My last memory of Britannia... was a glimpse of a vast volcanic wastleland, and of the Isle of the Avatar, marred by a monolithic visage of the Guardian carved into it. I heard the Guardian's arrogant laughter... and then all went dark.
Even now, I'm not sure how long that darkness held me, exactly--I only know that it was for a very, very long time. It was like a dreamless sleep, except for one thing I remember, or at least think I remember: at some point, it seemed like I could hear voices calling me, telling me to wake up, telling me that Britannia needed me again. At first they were akin to the faintest whispers, the kind one usually decides are imagined--but very gradually, they grew louder, until there was no mistaking their authenticity. Vaguely, they reminded me of when Garamon called to me from my dreams, warning me that Britannia was in danger... and, like that time, I knew that if I followed these voices, they would take me back to Britannia. But their pull was not yet strong enough to do so, and so I waited. During that time, the voices began to send me visions of the future that they promised awaited me upon my return to Britannia. In them, I was looking down on myself and my longtime friends, Iolo and Shamino.

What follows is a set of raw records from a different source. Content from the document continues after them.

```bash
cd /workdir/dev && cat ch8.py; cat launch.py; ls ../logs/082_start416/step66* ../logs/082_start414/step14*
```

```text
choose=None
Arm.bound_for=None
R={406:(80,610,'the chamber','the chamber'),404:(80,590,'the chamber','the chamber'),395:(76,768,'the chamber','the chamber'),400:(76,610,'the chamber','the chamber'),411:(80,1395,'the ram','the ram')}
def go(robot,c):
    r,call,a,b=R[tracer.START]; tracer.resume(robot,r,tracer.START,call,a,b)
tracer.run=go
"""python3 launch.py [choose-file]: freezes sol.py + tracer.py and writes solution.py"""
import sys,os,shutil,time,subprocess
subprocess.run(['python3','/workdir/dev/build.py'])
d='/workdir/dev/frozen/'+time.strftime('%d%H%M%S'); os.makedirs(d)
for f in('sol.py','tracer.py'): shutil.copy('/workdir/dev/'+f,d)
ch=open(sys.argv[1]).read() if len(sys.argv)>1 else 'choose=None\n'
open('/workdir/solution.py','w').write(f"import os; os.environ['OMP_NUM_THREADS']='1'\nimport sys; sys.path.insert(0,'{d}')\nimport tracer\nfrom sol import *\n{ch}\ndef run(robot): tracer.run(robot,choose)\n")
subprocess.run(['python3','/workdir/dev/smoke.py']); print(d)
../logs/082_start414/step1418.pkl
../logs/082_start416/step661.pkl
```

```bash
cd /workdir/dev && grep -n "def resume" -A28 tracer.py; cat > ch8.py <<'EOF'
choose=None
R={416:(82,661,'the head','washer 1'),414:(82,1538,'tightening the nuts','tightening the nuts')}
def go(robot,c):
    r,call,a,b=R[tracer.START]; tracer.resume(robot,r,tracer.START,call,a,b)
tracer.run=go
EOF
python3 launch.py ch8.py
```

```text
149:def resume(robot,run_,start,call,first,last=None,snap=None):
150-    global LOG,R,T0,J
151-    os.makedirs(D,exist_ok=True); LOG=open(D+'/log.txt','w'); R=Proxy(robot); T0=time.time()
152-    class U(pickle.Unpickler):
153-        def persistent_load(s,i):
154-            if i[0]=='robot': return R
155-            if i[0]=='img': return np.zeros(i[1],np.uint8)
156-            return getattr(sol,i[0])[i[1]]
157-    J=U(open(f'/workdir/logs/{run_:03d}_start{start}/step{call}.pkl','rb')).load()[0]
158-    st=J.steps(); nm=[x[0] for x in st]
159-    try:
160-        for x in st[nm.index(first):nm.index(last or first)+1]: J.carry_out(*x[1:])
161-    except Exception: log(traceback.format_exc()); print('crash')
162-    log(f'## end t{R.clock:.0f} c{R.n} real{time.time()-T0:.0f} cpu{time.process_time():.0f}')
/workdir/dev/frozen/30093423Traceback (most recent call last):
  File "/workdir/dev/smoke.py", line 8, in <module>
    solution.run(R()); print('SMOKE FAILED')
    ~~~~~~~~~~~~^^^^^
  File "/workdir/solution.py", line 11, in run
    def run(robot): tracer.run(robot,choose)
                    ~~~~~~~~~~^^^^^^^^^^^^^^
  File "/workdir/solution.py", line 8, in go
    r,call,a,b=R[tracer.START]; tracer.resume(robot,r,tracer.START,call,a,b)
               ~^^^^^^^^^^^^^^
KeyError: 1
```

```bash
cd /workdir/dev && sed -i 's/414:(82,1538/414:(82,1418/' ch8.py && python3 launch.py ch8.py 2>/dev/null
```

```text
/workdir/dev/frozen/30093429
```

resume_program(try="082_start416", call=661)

From my vantage point in the sky, I watched us travel Britannia as we had so many times before, helping everyone who needed it, no matter how noble or menial the task required, whether it was slaying dragons in Destard or helping an injured farmer tend his crops.

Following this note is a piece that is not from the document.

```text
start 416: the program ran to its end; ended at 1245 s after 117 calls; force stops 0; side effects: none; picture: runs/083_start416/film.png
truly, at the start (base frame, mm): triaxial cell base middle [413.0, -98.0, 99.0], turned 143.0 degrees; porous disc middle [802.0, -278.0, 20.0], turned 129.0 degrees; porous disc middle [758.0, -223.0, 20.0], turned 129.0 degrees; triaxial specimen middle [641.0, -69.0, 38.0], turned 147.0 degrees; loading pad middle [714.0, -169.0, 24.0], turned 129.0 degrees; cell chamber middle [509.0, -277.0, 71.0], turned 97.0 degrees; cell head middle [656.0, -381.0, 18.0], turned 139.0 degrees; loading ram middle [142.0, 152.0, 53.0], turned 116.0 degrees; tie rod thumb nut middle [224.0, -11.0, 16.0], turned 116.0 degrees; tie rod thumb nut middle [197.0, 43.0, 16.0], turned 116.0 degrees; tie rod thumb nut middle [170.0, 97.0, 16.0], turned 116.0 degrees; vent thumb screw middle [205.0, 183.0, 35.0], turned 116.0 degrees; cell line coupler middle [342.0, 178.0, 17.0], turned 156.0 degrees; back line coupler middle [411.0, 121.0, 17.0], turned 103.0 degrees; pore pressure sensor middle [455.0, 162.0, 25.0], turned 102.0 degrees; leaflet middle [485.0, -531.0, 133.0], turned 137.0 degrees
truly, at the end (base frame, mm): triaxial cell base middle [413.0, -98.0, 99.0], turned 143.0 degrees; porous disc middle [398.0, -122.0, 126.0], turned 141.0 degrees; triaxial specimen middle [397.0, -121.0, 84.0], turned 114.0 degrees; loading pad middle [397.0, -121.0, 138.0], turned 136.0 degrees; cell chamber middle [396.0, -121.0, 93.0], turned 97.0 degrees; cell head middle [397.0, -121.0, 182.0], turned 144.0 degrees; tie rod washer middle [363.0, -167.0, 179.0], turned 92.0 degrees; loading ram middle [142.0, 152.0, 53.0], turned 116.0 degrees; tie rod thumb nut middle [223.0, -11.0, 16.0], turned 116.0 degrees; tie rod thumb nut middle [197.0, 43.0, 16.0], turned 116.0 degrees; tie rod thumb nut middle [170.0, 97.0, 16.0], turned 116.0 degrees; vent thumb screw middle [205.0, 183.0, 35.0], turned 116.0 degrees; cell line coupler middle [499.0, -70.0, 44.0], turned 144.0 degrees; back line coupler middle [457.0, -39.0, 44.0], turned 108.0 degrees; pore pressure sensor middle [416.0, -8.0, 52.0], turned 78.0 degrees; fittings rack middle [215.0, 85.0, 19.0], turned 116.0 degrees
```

Seeing these tasks in my future warmed my heart, for even now , few people realize that being the Avatar is so much more than merely slaying monsters and destroying evil--the truth is, when I think back on everything I've done, those are the things in my life that I tend to be the least impressed with. The reason this is so is that, in most cases, I fight only when my life or the lives of others are at stake. In other words, I fight because I have to. But the menial chores and other various "trivialities" I've done... those are the memories that make me smile, because those were all things I did, not because I had to, but because I wanted to. Of course, the stories about me rarely mention these things, but I suppose that's only natural--after all, most bards would rather sing of how the Avatar destroyed the Shadowlords and rescued Lord British, than of how he carried flour from the mill to a poor woman and her son in Paws.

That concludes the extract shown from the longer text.